Both sides seemingly took on a defensive posture during the negotiation, eager to protect their core defensive interests, namely the integrity of the Single Market for the EU and the sovereignty of its legal jurisdiction for the UK. The EU under Chief Negotiator Michel Barnier was adamant throughout in proposing a menu of options (from a basic FTA to a proper customs union) that reflected the clear trade-off between single market access and policy sovereignty. It was up to Boris Johnson to decide which one of these options respected the spirit of the Leave vote while remaining acceptable to the various factions of his internally divided Tory party.
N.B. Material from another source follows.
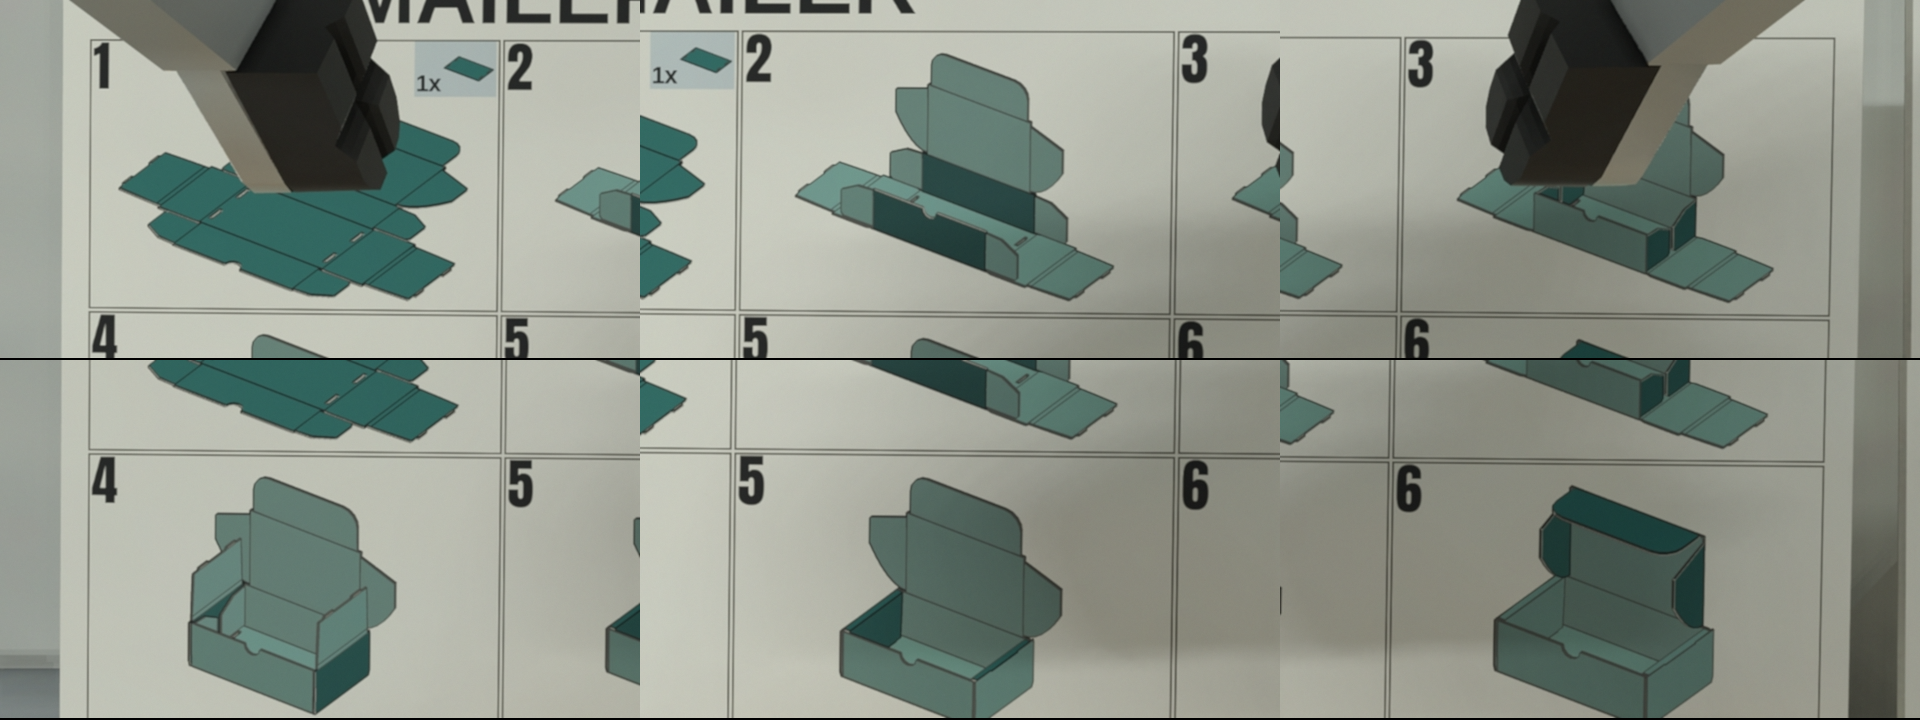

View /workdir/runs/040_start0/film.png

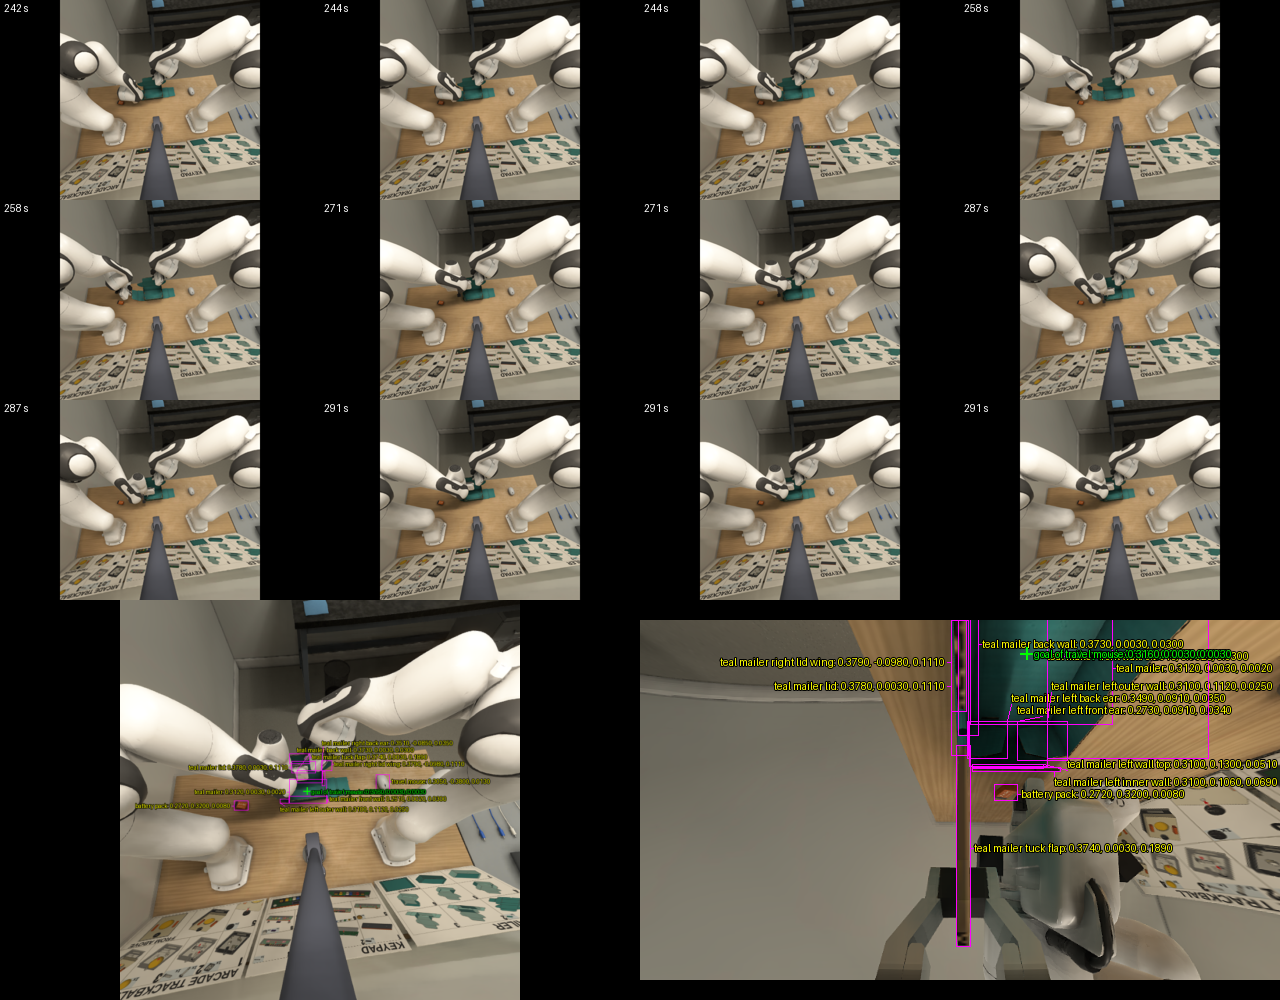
This logic allowed both sides to reach a compromise on the thorny issues of fishing quotas, state aid and regulatory alignment and sign a TCA that smoothens the cliff edge in their commercial and political relations, erects a new institutional framework, and sets a roadmap for the future. However, as is typical of tough EU negotiations, both sides agreed to “kick the can down the road” in a number of key areas, such as fisheries, subsidies, financial services, technical standards and professional services through vague stipulations of rebalancing, equivalence and renegotiation. For example, in the area of financial services, where the UK maintains a substantial trade surplus vis-à-vis the EU, passporting rights that had previously allowed UK-based firms to sell their services in the EU without the need for further regulatory clearances have now expired and UK financial firms will have to renegotiate access with individual EU member-states or rely on equivalence decisions.
The negotiation of a such a broad and deep trade agreement – unlike any other such EU agreement with third countries – within the short stretch of nine months is a remarkable achievement in its own right. And yet, that should not divert our attention from the fact that the British ended up with a much harsher version of Brexit than originally envisioned, one that compared to the status quo ante of EU membership introduces substantial friction in commercial and political relations – not only across the English Channel but also the Irish Sea – and is bound to impose a hefty toll on its economy. With several issues that were previously regulated by EU treaties remaining unresolved, only time will tell whether the two sides will gradually align closer or get bogged down in perpetual Swiss-like bilateral negotiations.
Nikitas Konstantinidis is assistant professor in international and comparative political economy at IE University’s School of Global & Public Affairs.